Outra ação do projeto é o Curso para criação de meliponários. O curso está inserido em um contexto mais amplo, que tem conexão com a recuperação de áreas degradadas. Abelhas nativas são fundamentais para a reprodução da floresta tropical. De 40 a 60% da polinização (transporte do pólen da parte masculina da flor até a parte feminina, para a formação de sementes) é feita por essas espécies, bem mais que pássaros, morcegos ou mesmo o vento. Numa situação de degradação ambiental, isso significa uma maior oferta de sementes e, em conseqüência, a aceleração de reflorestamento da mata nativa.
“Algumas espécies, além de prestar esse serviço ambiental, são interessantes para serem criadas pelo homem por motivos socioeconômicos: produzem mel e própolis de excelente qualidade. Introduzidas em sistemas agroflorestais ou mesmo em hortas e pomares, aumenta a produtividade e o vigor das plantas. Juntando esses aspectos sociais, econômicos e ecológicos, temos uma atividade dita sustentável”, observa Betina Blochtein professora da Faculdade de Zoologia da PUC-RS e integrante do Grupo de Pesquisa Ecologia de Abelhas. Junto com a pesquisadora da FEPAGRO, Sídia Wilter, Betina realiza as atividades de capacitação para manejo de enxames.

O projeto, patrocinado pela Petrobras (Programa Petrobras Ambiental), estabeleceu como meta a criação racional de 4 espécies de abelhas nativas sem ferrão: manduri, guaraipo, tubuna e jataí – as duas primeiras ameaçadas de extinção. “Os enxames estão sendo adquiridos na própria região, de meliponicultores que manejam racionalmente os núcleos de abelhas, com os devidos cuidados que esses insetos merecem”, informa o coordenador geral do projeto, Dilton de Castro.
Sídia explica que é comum se dar mais atenção ao leito do rio e à cobertura vegetal do que à fauna que habita a região, ou habitava antes de nós a ocuparmos. “As populações indígenas que passavam por aqui tinham grande relação com essas abelhas, tanto que a maior parte delas tem nomes indígenas, de diferentes origens, e no mundo inteiro, onde existem essas abelhas sem ferrão, elas têm esses nomes regionais”, acrescenta a pesquisadora.

A implantação dos meliponários (estrutura semelhante ao apiário) será, preferencialmente nas bordas de capoeiras, matas e hortas. Eles serão doados a pessoas que participarem de todas as etapas do curso e tiverem interesse em começar ou aumentar a sua criação. “As caixas têm que estar um pouco protegidas, como se estivessem no interior da mata. Através desse serviço podemos ter a conservação da diversidade dos ecossistemas agrícolas e naturais. E segurança alimentar, com maior quantidade de frutos e sementes”, indica Betina.
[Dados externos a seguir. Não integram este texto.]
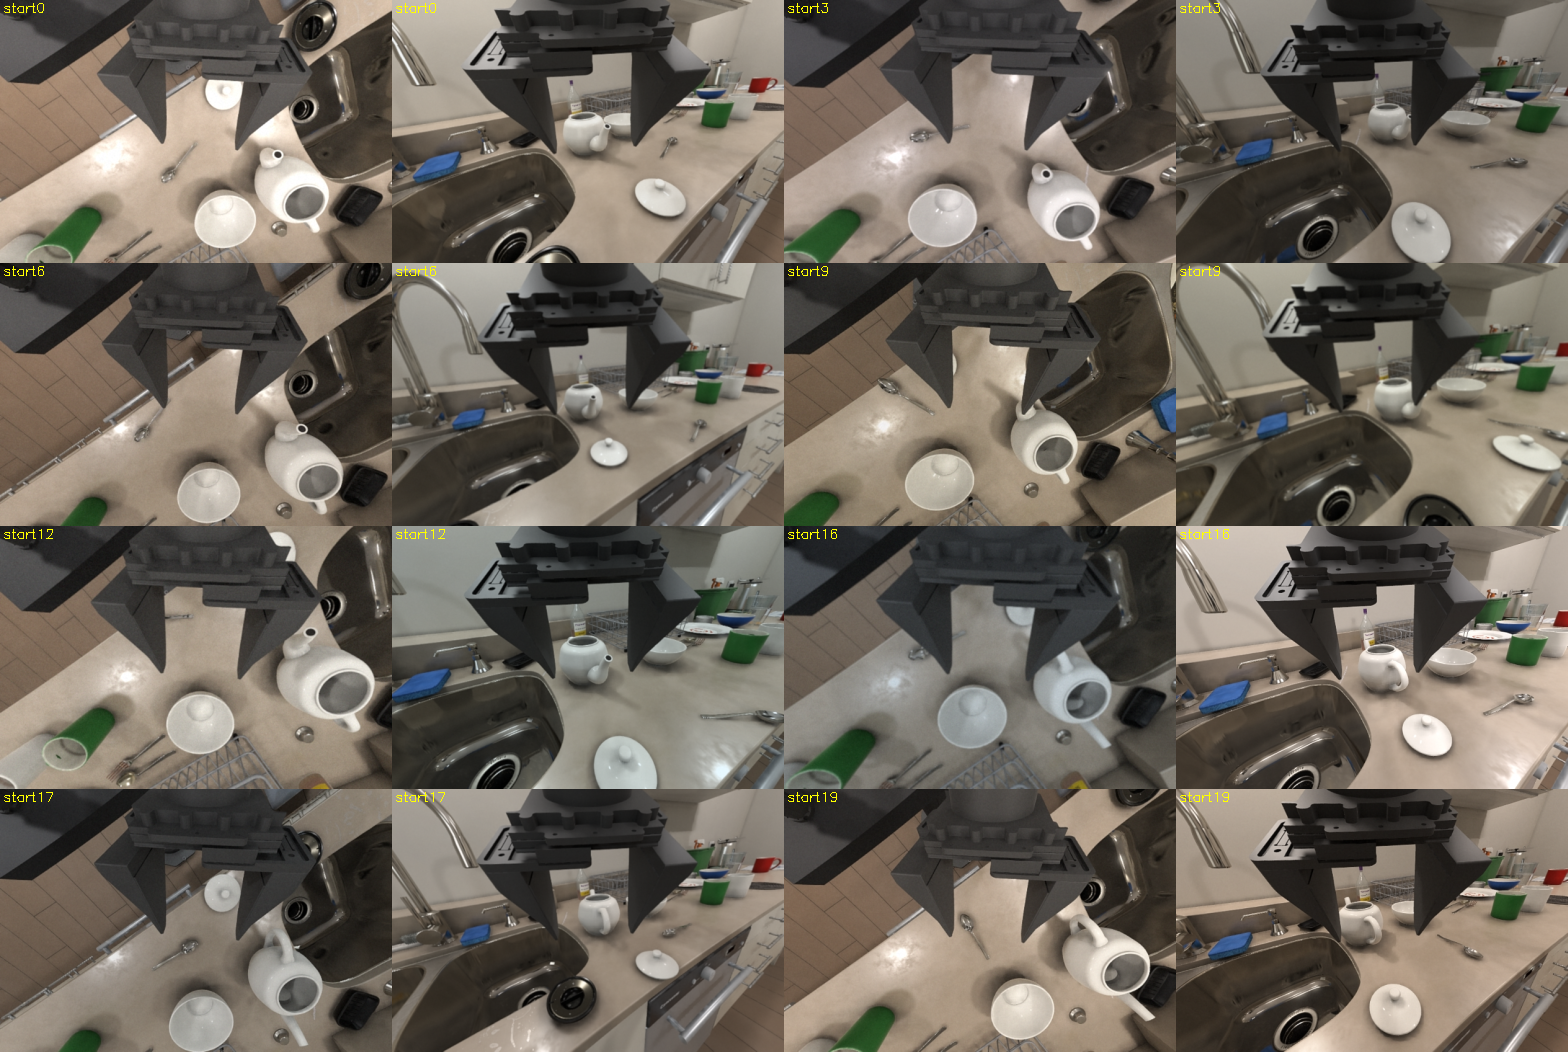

A abelha mais comum, Apis melífera, não é nativa do Brasil. Ela foi introduzida em 1850, trazida da Europa. Cem anos depois foi importada a abelha africana. Hoje ela existe uma mistura entre ambas, chamada de abelha africanizada. Apesar de exóticas, essas espécies trouxeram benefícios de produtividade maiores que as nativas, que se desvalorizaram economicamente e perderam espaço. Por fazerem seus ninhos em árvores, as nativas foram prejudicadas pelo desmatamento, com espécies sendo extintas. No mundo, são descritas cerca de 400 espécies de abelhas sem ferrão, e elas ocorrem somente nas regiões tropicais. Existem hoje descritas pela ciência 20 mil espécies de abelhas, e dessas, em torno de 95% não são sociais, mas solitárias.